= Similarity score =

Method of comparing players in the same sport

In sabermetrics and basketball analytics, similarity scores are a method of comparing baseball and basketball players (usually in MLB or the NBA) to other players, with the intent of discovering who the most similar historical players are to a certain player.

Similarity scores are among the many original sabermetric concepts first introduced by Bill James. James initially created the concept as a way to effectively compare non-Hall of Fame players to players in the Hall, to see who was either on track to make the HOF, or to determine if any eligible players had been snubbed by the selection committee. For example, if the most similar players to a non-HOFer were all in the Hall of Fame, one could effectively argue that that player should be in the Hall.

More recently, similarity scores have been used to determine career paths and projected statistics for players. The logic behind this line of thought is simple: players often follow similar career trajectories to their most similar players, so the historical similar players' performance in years after the active player's current age should be a good predictor of that active player's future production. An example of this would be the Football Outsiders' discovery that all but the highest caliber of wide receivers suffer a marked decline after their seventh season in the NFL, a fact that bore out for the receivers selected in the 1996 NFL draft when their production collectively slipped.

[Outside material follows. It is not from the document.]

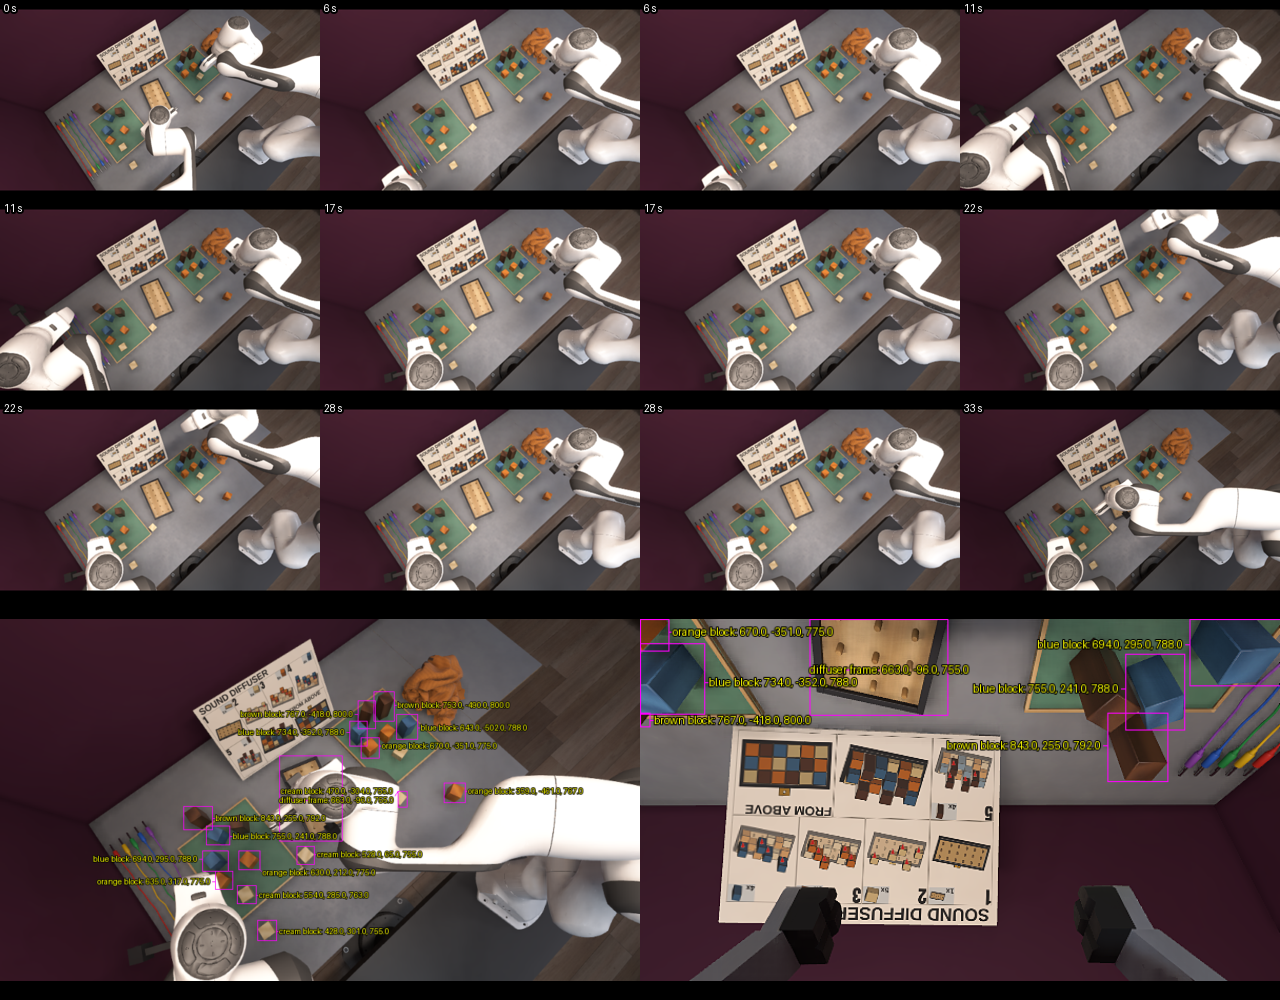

Many baseball analysts have augmented James' method over the years, or come up with their own system of measuring similarity. Baseball Prospectus employs a projection system developed by Nate Silver known as PECOTA which applies nearest neighbor analysis to calculate similarities between players from different eras. Pro Football Prospectus (written by Football Outsiders) has their own system (dubbed "KUBIAK" after longtime Broncos backup quarterback Gary Kubiak) for projecting future performance. John Hollinger developed a similar system for basketball players in his Pro Basketball Forecast series of books, and several APBRmetricians have expanded on his methodology. Similarity scores are also used extensively in many statistical forecasting programs.